Purging.

An opinion has long prevailed, that mad people are particularly constipated, and likewise extremely difficult to be purged. From all the observations I have been able to make, insane patients, on the contrary, are of very delicate and irritable bowels, and are well, and copiously purged, by a common cathartic draught. That, which has been commonly employed at the hospital, was prepared agreeably to the following formula:

℞.Infusi sennæ ℥iss ad ℥ij.
Tincturæ sennæ ℨi ad ℨij.
Syrupi spinæ cervinæ ℨi ad ℨij.

but, within the last seven years, the tinctura jalapij has been substituted for the tinctura sennæ. It is so far an improvement, that it operates more speedily, and produces less griping.

This medicine seldom fails of procuring four or five stools, and frequently a greater number.

In confirmation of what I have advanced, respecting the irritable state of the intestines in mad people, it may be mentioned, that the ordinary complaints, with which they are affected, are diarrhœa and dysentery: these have heretofore been very violent and obstinate.

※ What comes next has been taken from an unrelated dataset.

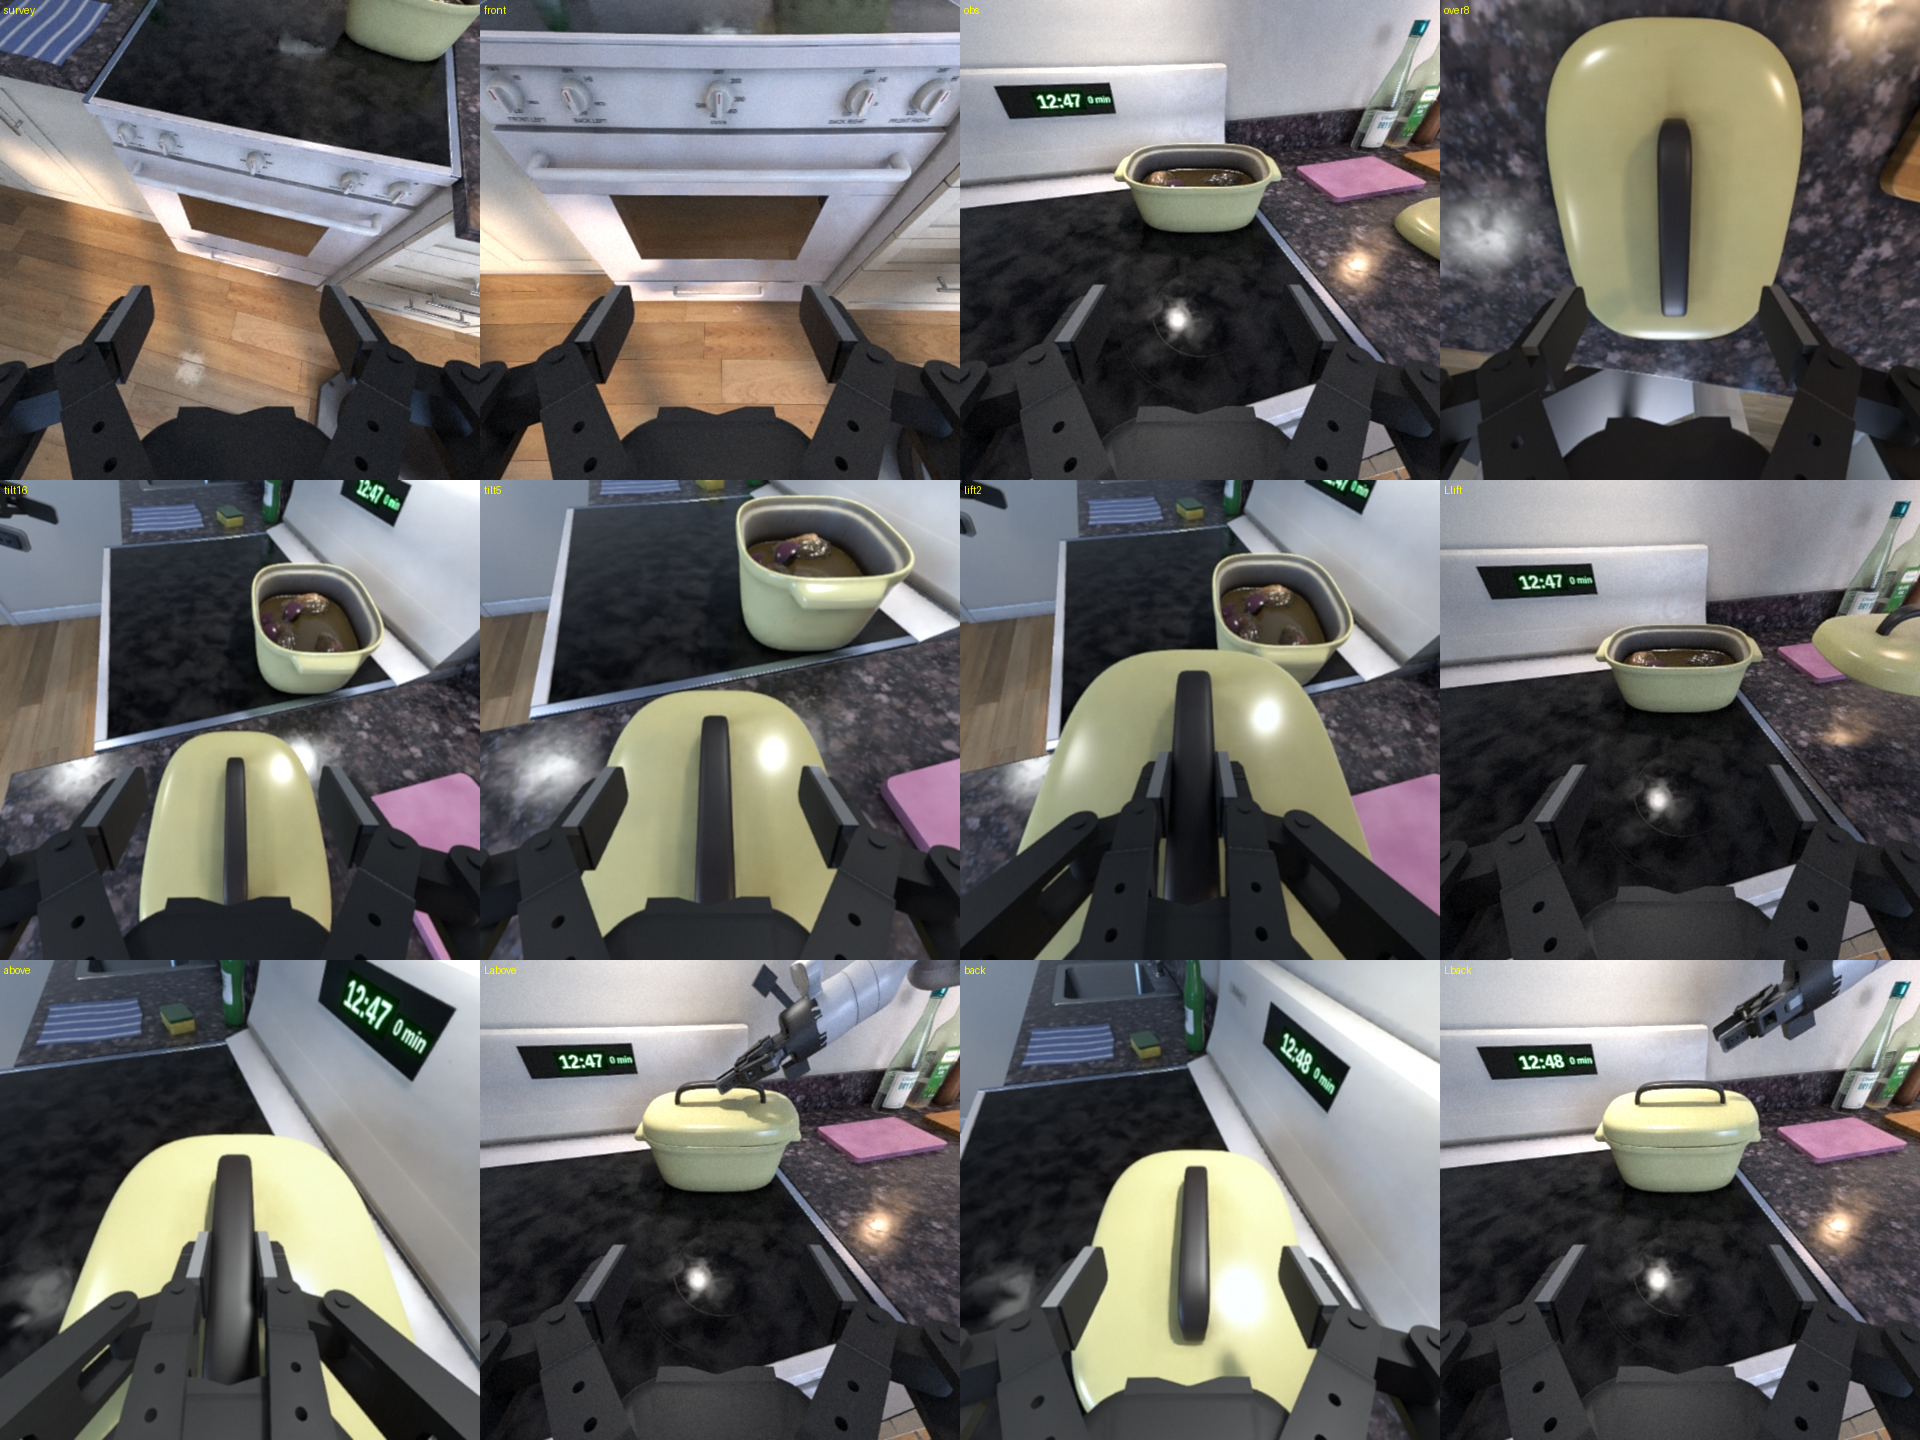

Perhaps it may be attributed to superior care that the occurrence of these complaints has, of late years, been comparatively rare, contrasted with the numbers who were formerly attacked with such diseases; and, when they do happen, an improved method of treatment has rendered these intestinal affections no longer formidable or fatal.

In those very violent diarrhœas, which ordinarily terminate in dysentery, from five to ten grains of the pilula hydrargyri have been given according to the sex, constitution, and nature of the complaint, once or twice a day, and with general success.

It may be necessary to add, that it is proper, during the course of this mercurial remedy, which shortly arrests the disease, to keep the bowels in an open state, by some of the milder purgatives employed every third or fourth day.

Diarrhœa very often proves a natural cure of insanity; at least, there is sufficient reason to suppose, that such evacuation has very much contributed to it. The number of cases, which might be adduced in confirmation of this remark, is considerable; and the speedy convalescence, after such evacuation, is still more remarkable.